Whiskey spearheads alcohol export growth

Irish alcohol exports increased by 8% in value to €1.45 billion in 2019, up some €137 million on 2018’s figure, again spearheaded by strong growth in Irish whiskey which accounted for 55% of this growth according to Bord Bia’s annual review of 2019 and outlook for 2020 published this morning.


Ireland’s food, drink and horticulture industry's exports reached €13bn in 2019 for the first time.

Ireland’s food, drink and horticulture industry’s exports reached €13bn in 2019 for the first time.

Driven in the US by strategic positioning in the Premium and Super-Premium segments, Irish whiskey exports grew 11% in 2019 to €727 million globally, reports Bord Bia’s Export Performance and Prospects Report 2019/2020. This represents a 370% increase in value from 2010.

The Cream Liqueur sector held firm with overall export sales of 7.9 million cases, this despite the challenges of US tariffs on EU dairy coupled with increased pressure from domestic suppliers in Canada impacting the North American market.

High demand and stocking-forward in the UK resulted in a strong performance for Cider-producers in 2019, with consumption in the UK rising by 11% whilst Beer production – increasingly diverse in both range and markets – enjoyed a 1-2% growth with strengthening demand in Continental Europe, reports Bord Bia.

Gin exports saw growth of 17% to €9 million thanks to its continuing popularity among UK consumers and its central role in “the pervading cocktail culture”. Double-digit export growth is expected in 2020.

Bord Bia states, “In the more niche categories of gin and vodka, there were also good export performances, the former on the strength of sustained popularity of gin in the UK and the latter accounted for by the positioning of Irish offerings in the Premium segment”.

The top five markets for Irish alcoholic product were the US (40% or €676m), the UK, France (with exports up 45% to €86m), Germany (exports up 20% to €84m) and Canada (an important Cream Liqueur and Irish whiskey market where whiskey exports rose 2% to €72m).

“In the Rest of EU markets there was significant growth in a number of key markets, as the value of Irish exports increased by 10% to €418m,” states the report which added that Latvia also remains an important market, although declining 13% in value to €48m.

“Latvia is known to be a point of onward shipping for the Russian market which remains difficult to ship directly to,” states Bord Bia, “Despite this, 2019 saw direct exports of Irish spirits to Russia as some exporters adjusted their export strategies.
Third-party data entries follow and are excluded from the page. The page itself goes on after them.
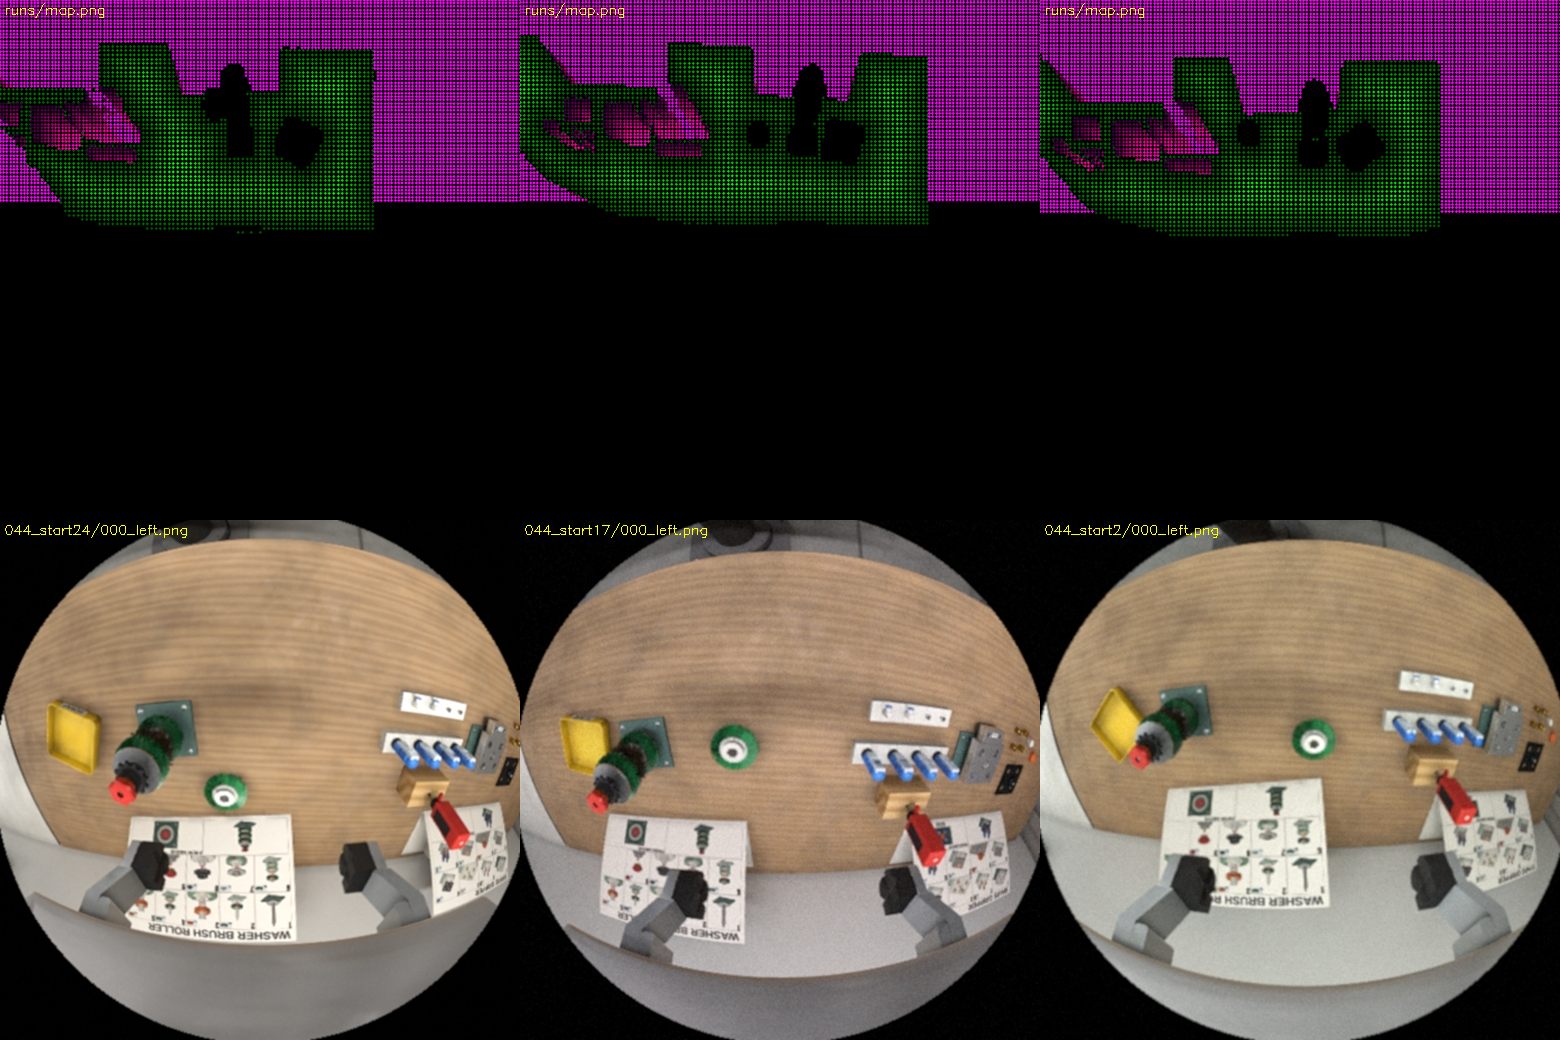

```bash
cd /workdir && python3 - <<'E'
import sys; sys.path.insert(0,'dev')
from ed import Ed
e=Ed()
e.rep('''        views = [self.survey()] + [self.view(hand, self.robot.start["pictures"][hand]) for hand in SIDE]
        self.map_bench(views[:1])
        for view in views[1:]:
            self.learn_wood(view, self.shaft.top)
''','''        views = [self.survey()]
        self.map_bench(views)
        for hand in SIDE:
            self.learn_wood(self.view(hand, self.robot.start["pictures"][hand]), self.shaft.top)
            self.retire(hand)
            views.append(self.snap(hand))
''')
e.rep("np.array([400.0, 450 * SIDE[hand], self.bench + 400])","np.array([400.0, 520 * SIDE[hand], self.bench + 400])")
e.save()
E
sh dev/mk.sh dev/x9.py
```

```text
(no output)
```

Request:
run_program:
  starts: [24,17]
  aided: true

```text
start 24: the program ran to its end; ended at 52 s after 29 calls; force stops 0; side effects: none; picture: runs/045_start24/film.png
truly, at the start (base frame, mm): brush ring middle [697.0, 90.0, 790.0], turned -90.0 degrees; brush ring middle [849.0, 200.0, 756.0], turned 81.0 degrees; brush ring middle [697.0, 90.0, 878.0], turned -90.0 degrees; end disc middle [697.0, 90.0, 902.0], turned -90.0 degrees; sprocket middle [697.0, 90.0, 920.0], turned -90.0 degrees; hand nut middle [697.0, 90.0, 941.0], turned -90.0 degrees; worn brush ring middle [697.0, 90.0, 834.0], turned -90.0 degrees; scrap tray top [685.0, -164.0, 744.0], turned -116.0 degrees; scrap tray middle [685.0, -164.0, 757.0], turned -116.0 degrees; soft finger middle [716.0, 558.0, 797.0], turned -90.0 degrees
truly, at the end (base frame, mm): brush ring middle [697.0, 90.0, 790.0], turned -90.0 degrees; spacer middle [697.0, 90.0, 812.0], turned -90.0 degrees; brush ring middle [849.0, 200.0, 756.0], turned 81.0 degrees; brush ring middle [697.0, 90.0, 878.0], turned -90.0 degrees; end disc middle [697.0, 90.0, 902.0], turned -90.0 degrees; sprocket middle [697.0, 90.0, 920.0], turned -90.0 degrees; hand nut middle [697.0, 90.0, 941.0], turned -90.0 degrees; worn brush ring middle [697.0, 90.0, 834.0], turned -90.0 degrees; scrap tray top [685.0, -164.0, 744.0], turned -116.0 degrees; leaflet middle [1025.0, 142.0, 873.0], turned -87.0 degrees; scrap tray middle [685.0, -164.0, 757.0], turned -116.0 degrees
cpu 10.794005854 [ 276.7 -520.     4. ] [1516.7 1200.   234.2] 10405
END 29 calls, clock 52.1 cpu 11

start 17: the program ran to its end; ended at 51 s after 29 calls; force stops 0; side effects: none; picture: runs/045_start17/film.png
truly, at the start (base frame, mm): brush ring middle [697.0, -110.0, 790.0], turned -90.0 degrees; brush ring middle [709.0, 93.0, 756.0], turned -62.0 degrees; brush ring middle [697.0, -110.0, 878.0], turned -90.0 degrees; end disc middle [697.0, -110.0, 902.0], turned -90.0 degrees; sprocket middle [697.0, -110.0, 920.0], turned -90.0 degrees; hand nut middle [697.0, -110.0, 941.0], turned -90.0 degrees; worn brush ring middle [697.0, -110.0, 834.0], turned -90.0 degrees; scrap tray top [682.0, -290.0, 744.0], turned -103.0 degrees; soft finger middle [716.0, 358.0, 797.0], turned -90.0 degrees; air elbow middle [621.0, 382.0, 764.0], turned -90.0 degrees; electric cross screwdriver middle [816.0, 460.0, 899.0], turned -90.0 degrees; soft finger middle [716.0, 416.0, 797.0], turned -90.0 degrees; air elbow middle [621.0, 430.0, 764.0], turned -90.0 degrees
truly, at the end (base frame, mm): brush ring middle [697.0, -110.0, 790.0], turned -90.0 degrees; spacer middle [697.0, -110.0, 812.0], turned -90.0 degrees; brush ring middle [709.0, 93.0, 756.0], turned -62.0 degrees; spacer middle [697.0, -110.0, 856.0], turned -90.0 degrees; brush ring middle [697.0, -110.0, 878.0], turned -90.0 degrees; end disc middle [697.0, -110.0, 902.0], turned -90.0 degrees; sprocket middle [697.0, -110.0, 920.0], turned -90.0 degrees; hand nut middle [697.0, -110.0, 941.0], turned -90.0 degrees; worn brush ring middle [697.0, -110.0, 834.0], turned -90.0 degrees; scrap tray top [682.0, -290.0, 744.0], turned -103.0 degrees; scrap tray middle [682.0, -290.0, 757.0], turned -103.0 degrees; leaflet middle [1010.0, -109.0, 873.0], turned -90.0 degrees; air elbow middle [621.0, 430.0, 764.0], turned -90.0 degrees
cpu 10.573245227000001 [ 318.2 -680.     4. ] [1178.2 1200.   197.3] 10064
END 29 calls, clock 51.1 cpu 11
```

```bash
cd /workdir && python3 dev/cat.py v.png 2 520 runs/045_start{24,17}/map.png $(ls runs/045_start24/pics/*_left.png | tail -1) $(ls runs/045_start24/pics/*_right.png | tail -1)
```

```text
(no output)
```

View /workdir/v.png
Values remain very small currently.

“The Netherlands saw strong growth, with exports [of alcoholic & soft drinks] rising 51% to €34m although as with other sectors, the country’s role as a global trading hub means a substantial amount of this was for onward export.”

Irish alcohol products in the Netherlands saw growth of 67% to €29 million.

Japan is the largest Asian market for alcohol exports which rose 9% to €10 million last year.

Exports of non-alcoholic beverages grew 10% to €209m with product shipped to approximately 50 international markets, reports Bord Bia. Water exports grew by 2% to €74m with encouraging growth from premium markets such as Japan, Norway and Iceland.

“In terms of non-alcoholic beverages, the growth in the Low/No alcohol space is presenting early opportunities for Irish exporters outside of the UK.”

The report was launched by the Minister for Agriculture, Food and the Marine Michael Creed TD and reveals a stand-out 2019 performance by Ireland’s food, drink and horticulture industry as exports reached €13bn in 2019 for the first time (compared to 2018’s €12.1bn figure). This is the highest level of exports in Bord Bia’s 25-year history and brings to a close a decade of consistent and extraordinary growth in which food, drink and horticulture exports have grown by 67%, or €5.5bn, since 2010.

Speaking at the report’s launch, Michael Creed said, “Bord Bia’s figures show that food and drink exports have grown by 7% to €13 billion,”

“It’s important to acknowledge too the contribution that Ireland’s farm families have made to this export performance and to recognise the need for the supply chain to deliver a reasonable commercial return for those upon whom the production of high quality consumer products and raw materials depends.

“A diversified approach to increasing our reach within the global marketplace has yielded record levels of growth with a strong performance recorded across most sectors and categories. That said, we face into a global trading environment in 2020 which continues to be marked by volatility and political uncertainty.”

Bord Bia Chief Executive Tara McCarthy added, “2019 was a watershed year for Ireland’s food and drink industry not only in the total value of exports achieved but also in the make-up of their destination. For the first time export levels to continental Europe exceeded exports to the UK.  This result gives further impetus to the market prioritisation work undertaken by industry, DAFM and Bord Bia over recent years.”

Irish food and drink produce is now exported to over 180 countries worldwide.  EU markets accounted for 35% of exports (up 1%), the UK for 34% (down 3%) while international markets (the rest of the world) accounted for 31% (up 2%).